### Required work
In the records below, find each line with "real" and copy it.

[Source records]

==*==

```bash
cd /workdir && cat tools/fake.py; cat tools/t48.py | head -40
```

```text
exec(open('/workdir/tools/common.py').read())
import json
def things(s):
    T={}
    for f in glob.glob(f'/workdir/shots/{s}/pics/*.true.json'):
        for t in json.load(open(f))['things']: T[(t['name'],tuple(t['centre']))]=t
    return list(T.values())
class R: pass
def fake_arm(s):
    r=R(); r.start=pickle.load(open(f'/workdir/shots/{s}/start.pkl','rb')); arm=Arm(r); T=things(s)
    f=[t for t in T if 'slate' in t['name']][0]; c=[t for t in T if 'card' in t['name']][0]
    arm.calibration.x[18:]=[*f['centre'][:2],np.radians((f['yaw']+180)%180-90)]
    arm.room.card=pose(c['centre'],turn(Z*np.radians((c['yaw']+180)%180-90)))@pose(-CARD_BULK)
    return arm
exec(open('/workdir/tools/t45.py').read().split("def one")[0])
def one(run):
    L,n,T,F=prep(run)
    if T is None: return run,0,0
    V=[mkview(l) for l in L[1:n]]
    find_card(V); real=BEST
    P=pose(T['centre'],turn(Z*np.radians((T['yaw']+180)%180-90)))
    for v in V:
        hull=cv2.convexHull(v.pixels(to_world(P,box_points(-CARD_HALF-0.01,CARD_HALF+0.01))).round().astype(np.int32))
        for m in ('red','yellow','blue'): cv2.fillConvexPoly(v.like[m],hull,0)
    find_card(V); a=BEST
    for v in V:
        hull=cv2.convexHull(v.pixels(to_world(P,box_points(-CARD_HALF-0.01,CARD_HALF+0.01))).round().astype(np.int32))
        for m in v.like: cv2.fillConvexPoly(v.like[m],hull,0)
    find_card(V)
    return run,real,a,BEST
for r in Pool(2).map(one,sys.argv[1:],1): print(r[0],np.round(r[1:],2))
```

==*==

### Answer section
    find_card(V); real=BEST
    return run,real,a,BEST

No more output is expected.